Dalam sistem ketatanegaraan Indonesia, munculnya DPD RI juga berarti suatu konfigurasi politik yang mendasari pada gezagsverhouding (hubungan kekuasan) yang bersifat demokratis yang berdampak pada produk hukum yang responsif atas pengalaman Indonesia pada pemerintahan orde baru, di mana hubungan pusat dan daerah tidak harmonis dan pengambilan keputusan pemerintahan yang bersifat sentralistik. Sehingga mengakibatkan ketimpangan, kecemburuan sosial dan rasa ketidakadilan, dan diantaranya juga memberikan indikasi ancaman bagi Negara Kesatuan Republik Indonesia, serta juga dalam keanggotaan Majelis Permusyawaratan Rakyat RI selama ini ‘sebelum dilakukan amandemen’ (Jimly, 2006: 40-42) dianggap tidak memadai untuk menjawab tantangan-tantangan tersebut. Di samping itu juga berdampak pada keanekaragaman dan ciri khas suatu daerah tidak terakomodasi untuk hidup dan berkembang (Patrialis, 2013: 67).

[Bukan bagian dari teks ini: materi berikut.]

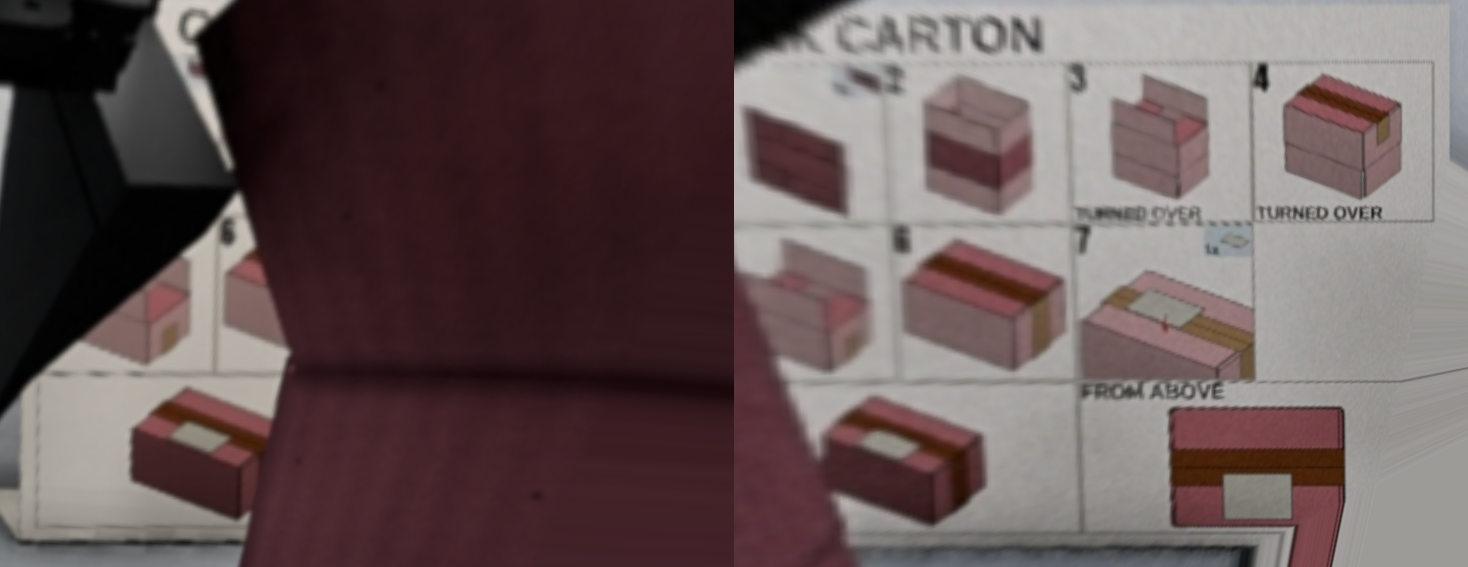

Keberadaan lembaga DPD RI merupakan upaya menjawab tantangan tersebut dengan menampung prinsip perwakilan daerah (Sekretariat Jenderal MPR RI, 2005: 93). Oleh (Jimly, 2005: 38 dan 49) unsur anggota DPD RI didasarkan atas cerminan prinsip regional representation dari tiap-tiap daerah provinsi. Berangkat dari realitas tersebut sejatinya peran DPD RI sebagai regional representation adalah untuk penyaluran aspirasi masyarakat serta dalam mengawal desentralisasi dan otonomi daerah, sehingga penyelenggaraan pemerintahan daerah dapat berjalan dengan baik (good governance). Lembaga DPD RI terbentuk dalam kerangka demokrasi maka anggota DPD RI dipilih secara langsung oleh masyarakat di daerah melalui pemilu dengan 4 orang anggota perwakilan di setiap provinsi. Dalam rangka pelaksanaan revitalisasi DPD RI maka anggotanya perlu dibagi dengan masing-masing perwakilan 2 orang, baik di provinsi maupun di nasional. Dengan dipilihnya DPD RI melalui pemilu maka legitimasinya dapat dinyatakan kuat, kendati demikian legitimasi tersebut tidak berbanding lurus dengan kewenangan yang diberikan, terlebih jika dibandingkan DPR RI yang sama-sama dipilih melalui pemilu.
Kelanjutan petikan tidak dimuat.